45 responses to “Lagi, PUISI

  1. ahahahaah ko belakangnya jelek banget….wahahahaha…btw spasibo balsoe yaaa….za poeta!!tak prekrasnii…mne nrawitsya…

  2. he..he.. Semua itu cuma khayalan saja. Gak pernah ke sana, gak tahu yg ditulis. Apalagi itu, bahasa Rusia. Cuma satu kata itu saja yg tahu. Lha, spasibo balsoe itu apa artinya. Trus za poeta, tak prekrasnii…mne nrawitsya…, apa juga artinya? Ketahuan ya, gak ngerti! Hwek kekekk kek…

  3. kratkoebremennoe pamyat

    artinya apaan sih???

    *bingung mode on*

  4. Itu artinya “pikun” (kata mbak Hidayanti yang punya kata2 itu dan sekarang sedang kuliah di Rusia. Di atas itu beliau berkomentar, pakai bahasa yang saya juga merasa sama bingungnya..he..he..).
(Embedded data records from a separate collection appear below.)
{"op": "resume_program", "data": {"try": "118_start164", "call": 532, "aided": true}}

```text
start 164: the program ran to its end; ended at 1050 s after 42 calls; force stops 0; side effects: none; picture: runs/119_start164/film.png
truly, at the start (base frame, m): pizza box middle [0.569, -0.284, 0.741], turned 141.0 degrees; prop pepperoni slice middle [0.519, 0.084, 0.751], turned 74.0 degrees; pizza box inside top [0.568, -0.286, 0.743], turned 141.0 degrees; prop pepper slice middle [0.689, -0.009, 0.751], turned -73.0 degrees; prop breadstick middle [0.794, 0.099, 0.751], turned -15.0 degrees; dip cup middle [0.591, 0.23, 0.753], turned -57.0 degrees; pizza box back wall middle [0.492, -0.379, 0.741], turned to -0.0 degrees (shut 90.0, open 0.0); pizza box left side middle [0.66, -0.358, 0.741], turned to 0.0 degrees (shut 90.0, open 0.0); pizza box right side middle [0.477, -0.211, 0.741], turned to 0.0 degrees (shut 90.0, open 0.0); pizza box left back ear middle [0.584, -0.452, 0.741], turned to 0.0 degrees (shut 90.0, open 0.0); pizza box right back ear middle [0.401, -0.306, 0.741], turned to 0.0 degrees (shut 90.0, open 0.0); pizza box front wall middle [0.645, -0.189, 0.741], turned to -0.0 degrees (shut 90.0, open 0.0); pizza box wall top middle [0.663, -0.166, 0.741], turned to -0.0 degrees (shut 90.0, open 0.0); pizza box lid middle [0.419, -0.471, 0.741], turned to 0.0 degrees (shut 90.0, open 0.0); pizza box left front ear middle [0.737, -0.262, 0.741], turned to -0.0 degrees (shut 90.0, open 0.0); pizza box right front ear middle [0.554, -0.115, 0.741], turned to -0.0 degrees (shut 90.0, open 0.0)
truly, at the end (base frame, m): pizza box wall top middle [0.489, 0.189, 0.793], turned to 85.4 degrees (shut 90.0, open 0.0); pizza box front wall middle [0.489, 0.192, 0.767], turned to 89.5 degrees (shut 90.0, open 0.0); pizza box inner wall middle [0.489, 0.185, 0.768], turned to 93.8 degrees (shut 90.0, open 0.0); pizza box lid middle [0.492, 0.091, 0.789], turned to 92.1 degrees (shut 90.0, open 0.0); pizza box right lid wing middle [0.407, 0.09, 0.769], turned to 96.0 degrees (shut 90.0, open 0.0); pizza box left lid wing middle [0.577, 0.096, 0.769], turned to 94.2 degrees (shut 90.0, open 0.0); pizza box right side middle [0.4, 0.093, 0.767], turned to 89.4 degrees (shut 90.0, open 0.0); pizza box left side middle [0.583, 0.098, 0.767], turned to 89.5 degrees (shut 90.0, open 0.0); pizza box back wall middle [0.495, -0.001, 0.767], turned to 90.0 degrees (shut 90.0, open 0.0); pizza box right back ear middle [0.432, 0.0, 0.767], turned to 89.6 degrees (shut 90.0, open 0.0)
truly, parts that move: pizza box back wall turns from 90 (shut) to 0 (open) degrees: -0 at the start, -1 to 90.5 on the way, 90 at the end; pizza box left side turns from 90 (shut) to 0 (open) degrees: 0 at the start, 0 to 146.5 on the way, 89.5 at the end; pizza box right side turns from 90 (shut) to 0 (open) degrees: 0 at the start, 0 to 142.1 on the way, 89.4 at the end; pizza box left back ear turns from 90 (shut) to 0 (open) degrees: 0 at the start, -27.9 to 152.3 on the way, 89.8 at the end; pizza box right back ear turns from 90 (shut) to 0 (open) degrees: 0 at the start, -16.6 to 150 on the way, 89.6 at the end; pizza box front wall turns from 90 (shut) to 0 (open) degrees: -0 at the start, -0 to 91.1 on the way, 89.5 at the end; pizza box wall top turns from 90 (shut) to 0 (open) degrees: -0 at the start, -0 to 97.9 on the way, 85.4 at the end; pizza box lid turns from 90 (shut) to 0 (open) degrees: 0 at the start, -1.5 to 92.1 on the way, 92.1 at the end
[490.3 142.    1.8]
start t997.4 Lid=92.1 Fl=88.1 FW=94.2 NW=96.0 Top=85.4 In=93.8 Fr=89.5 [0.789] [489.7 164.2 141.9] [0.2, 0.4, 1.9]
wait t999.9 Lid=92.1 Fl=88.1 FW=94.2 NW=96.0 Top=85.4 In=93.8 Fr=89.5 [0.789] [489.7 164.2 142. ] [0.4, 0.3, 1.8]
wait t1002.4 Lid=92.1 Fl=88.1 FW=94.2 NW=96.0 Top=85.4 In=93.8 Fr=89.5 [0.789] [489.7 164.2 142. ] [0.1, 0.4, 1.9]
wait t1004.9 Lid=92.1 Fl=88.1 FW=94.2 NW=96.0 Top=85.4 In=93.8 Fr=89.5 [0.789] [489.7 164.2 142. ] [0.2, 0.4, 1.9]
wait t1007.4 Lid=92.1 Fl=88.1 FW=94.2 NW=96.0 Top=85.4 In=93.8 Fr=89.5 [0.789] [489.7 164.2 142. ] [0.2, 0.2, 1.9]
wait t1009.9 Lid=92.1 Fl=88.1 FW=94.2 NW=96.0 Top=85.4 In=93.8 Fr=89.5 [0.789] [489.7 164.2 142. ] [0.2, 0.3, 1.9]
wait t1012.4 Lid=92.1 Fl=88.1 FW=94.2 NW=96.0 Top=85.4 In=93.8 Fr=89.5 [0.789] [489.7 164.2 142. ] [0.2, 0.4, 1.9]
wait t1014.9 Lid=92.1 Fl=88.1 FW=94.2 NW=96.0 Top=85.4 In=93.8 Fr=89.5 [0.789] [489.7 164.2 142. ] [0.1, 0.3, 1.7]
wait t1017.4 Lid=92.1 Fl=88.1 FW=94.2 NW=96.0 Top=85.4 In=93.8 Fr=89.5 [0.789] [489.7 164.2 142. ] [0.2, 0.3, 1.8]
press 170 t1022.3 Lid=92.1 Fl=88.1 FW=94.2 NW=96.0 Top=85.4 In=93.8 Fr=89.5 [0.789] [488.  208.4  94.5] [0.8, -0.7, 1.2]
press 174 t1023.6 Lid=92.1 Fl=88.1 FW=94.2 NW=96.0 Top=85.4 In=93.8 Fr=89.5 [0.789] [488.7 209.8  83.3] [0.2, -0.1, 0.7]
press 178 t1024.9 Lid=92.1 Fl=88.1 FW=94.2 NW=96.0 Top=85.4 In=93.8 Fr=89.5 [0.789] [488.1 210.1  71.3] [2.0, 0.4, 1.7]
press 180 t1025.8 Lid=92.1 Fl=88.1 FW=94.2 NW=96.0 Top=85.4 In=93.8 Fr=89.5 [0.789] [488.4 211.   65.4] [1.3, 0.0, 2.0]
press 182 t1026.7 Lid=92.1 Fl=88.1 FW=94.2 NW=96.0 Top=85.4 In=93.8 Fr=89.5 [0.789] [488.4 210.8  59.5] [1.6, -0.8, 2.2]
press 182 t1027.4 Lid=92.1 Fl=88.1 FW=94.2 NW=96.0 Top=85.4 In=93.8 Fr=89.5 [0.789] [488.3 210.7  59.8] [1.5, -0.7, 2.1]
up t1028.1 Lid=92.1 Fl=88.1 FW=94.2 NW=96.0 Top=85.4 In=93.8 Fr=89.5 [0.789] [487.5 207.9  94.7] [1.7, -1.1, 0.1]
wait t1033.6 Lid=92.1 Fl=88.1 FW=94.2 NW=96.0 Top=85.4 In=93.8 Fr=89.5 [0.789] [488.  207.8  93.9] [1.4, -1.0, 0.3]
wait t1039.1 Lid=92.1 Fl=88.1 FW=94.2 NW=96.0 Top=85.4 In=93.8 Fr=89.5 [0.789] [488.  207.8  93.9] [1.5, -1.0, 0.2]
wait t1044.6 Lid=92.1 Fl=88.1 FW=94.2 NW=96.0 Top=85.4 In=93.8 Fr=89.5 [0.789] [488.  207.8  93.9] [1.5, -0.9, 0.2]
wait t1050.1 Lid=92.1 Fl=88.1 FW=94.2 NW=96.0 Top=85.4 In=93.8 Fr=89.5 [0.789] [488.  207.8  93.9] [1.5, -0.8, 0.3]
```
Salam hangat.

  5. perkawinan indonesia rusia, yang terus terang bikin saya bingung, boss…
    suer…
    english saja blepotan apalagi rusia, hahaha…
    salam sobat🙂

  6. perkawinan indonesia rusia, yang terus terang bikin saya bingung, boss…
    suer…
    english saja saya blepotan apalagi rusia, hahaha…
    salam sobat🙂

  7. Walah gak usah dibingungi, lha wong itu cuman bahan maen2 untuk mbak Hidayanti (itu lho komentarnya ada di atas). Beliau kan di Rusia, ya saya kasih (mirip)puisi Rusia. Begitu ceritanya. Salam hangat, tengkyu. Ngomong2 saya agak bingung mas Goenoeng. Ada dua komentar yang sama persis dg sampeyan, cuma orangnya laen..he..he..apa kembar (srikandi)?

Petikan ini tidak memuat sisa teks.